Man muss nicht gleich Ideologie dahinter vermuten, nicht die Ablehnung des Modells Mutter-Vater-Kind, wenn Serien nicht-traditionelle Familienmodelle explorieren. Es geht oft vor allem um ungewohnte Szenarien. Serien zeigen den Alltag von Alleinerzieherinnen („Wer ist hier der Boss?“) oder von Patchworkfamilien („Eine starke Familie“), sie führen vor, dass das Familienleben nach einer Scheidung weitergehen kann („Gary Unmarried“, „Christine“) und dass – wie eben in „Modern Family“ – schwule Paare als Eltern die gleichen Probleme zu lösen haben wie wir alle. Aber dazu eben auch noch ein paar ganz spezielle: Die meisten Mädchen durchleben ja eine Phase, in der sie den Papa heiraten möchten. Aber was, wenn es gleich zwei Papas gibt?

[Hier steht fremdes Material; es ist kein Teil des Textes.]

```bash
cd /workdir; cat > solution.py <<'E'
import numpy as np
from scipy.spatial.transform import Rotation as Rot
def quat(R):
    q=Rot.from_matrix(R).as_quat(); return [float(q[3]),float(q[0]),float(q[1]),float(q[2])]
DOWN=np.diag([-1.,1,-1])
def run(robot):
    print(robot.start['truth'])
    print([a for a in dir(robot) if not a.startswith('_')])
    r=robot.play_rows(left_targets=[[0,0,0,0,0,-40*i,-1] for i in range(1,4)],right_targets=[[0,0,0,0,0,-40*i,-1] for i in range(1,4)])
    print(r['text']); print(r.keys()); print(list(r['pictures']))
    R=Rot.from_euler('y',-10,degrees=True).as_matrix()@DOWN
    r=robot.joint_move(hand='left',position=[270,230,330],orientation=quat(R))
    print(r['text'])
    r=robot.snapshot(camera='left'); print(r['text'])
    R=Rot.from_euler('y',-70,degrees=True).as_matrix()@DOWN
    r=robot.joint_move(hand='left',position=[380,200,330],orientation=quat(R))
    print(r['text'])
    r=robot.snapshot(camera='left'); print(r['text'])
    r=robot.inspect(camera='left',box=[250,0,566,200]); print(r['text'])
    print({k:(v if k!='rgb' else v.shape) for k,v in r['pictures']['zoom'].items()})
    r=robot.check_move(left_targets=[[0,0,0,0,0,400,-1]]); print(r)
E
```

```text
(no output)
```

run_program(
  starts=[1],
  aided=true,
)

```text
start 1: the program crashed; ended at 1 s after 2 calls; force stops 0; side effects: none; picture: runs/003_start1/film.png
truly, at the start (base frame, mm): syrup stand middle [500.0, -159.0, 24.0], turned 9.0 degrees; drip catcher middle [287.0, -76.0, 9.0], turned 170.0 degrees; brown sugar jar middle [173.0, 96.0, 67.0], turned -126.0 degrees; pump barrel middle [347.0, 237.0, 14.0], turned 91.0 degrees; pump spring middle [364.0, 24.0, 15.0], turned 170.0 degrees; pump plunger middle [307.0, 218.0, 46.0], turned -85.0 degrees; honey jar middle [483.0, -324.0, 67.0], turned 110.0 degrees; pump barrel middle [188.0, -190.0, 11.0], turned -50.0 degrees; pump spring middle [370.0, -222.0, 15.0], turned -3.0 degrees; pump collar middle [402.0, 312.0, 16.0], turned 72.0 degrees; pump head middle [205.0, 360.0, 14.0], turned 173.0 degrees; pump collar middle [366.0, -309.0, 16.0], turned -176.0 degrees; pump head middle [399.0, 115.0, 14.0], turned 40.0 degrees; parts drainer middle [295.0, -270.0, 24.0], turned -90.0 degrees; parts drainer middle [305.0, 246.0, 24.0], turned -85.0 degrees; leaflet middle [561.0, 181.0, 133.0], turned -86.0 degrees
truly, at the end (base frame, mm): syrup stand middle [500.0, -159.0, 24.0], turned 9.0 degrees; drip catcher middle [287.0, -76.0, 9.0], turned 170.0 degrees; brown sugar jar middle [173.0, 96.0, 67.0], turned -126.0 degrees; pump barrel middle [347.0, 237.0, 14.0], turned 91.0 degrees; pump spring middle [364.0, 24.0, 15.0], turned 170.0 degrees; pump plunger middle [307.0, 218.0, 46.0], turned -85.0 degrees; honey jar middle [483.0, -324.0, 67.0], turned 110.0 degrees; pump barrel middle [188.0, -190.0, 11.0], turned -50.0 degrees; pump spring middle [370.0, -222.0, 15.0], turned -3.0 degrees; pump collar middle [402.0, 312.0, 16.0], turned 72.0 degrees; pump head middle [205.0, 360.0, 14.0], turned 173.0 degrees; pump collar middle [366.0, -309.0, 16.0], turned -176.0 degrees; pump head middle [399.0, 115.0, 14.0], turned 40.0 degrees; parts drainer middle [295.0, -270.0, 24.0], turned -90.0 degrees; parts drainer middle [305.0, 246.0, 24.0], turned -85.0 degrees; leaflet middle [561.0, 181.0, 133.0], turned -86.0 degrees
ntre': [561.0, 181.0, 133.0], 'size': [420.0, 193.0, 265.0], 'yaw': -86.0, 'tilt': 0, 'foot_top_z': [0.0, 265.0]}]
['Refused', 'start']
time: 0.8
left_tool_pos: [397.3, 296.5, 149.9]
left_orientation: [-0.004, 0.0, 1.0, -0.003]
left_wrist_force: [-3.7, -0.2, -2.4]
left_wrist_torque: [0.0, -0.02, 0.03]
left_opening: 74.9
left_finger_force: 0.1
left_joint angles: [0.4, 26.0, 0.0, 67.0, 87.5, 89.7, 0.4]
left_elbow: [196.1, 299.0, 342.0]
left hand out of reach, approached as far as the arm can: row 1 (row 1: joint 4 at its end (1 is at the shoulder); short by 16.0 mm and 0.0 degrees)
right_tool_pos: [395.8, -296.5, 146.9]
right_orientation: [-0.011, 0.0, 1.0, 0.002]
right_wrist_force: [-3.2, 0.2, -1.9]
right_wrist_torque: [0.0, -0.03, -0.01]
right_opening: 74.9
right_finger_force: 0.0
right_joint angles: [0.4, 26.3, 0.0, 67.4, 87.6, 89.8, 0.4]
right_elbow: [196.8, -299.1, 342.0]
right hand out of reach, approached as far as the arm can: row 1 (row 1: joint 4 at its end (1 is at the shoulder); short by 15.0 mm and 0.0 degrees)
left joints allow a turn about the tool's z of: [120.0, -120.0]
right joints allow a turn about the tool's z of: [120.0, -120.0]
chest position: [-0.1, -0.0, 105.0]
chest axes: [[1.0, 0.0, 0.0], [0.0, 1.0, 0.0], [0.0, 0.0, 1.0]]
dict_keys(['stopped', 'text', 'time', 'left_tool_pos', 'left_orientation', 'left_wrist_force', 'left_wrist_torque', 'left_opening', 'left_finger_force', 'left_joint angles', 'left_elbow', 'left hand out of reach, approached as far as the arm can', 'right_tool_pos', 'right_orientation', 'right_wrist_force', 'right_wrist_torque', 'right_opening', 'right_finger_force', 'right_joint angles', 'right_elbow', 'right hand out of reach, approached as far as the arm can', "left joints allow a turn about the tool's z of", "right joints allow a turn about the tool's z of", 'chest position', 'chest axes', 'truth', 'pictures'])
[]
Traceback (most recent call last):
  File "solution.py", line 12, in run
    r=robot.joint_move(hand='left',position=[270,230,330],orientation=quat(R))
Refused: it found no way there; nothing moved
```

Ungewohnte Situationen bedeuten auch ungewohnte Situationskomik. Aber auch wenn die Entscheidung für die Darstellung eines schwulen Paares der Lust an Hawaiihemden und affektierten Handbewegungen geschuldet sein mag: Serien wie „Modern Family“ fördern eine vorurteilslose Sicht der Dinge. Viel ist diesbezüglich über die „Bill Cosby Show“ geschrieben worden: „Es ist leicht, die Schwarzen abstrakt zu hassen, aber es wird ein bisschen schwieriger, wenn man in Cliff Huxtables Haus war und er dich zum Lachen gebracht hat und du deine Familie in seiner erkannt hast“, meinte etwa der Kolumnist Leonard Pitts.

So funktioniert auch „Modern Family“: Schließlich erleiden Mitchell und Cameron stellvertretend die Sorgen einer typischen Mittelstandsfamilie: Da wird um einen Platz in der richtigen Vorschule gerungen, da heißt es, den neuesten pädagogischen Schrei („Wir sagen zu unseren Kindern nicht Nein“) nicht allzu ernst zu nehmen – und cool zu reagieren, wenn die Kleine ein Four-Letter-Word ausprobiert.


Der Makler und die Hausfrau. Für jene, denen das Paar Jay/Gloria zu multikulti und das Paar Mitchell/Cameron zu schwul ist, gibt es noch die dritte Kleinfamilie im Bunde dieser Dynastie: Jays Tochter Claire ist Mutter dreier Kinder und Hausfrau, ihr Mann Phil ist Makler – und auch die Zeichnung der Charaktere entspricht absolut dem Familienserien-Standardmodell: Der Mann ist ein Träumer, der seine Lebensweisheiten ungern am Leben misst. Sie ist die patente Familienmanagerin, die ob all der Verantwortung, die auf ihren schmalen Schultern lastet, manchmal etwas überspannt erscheint.

Da versteht man auch, dass nicht nur Barack Obama erklärt hat, „Modern Family“ sei jene Serie, die er am liebsten mit seinen Kindern schaut – sondern auch Mitt Romney.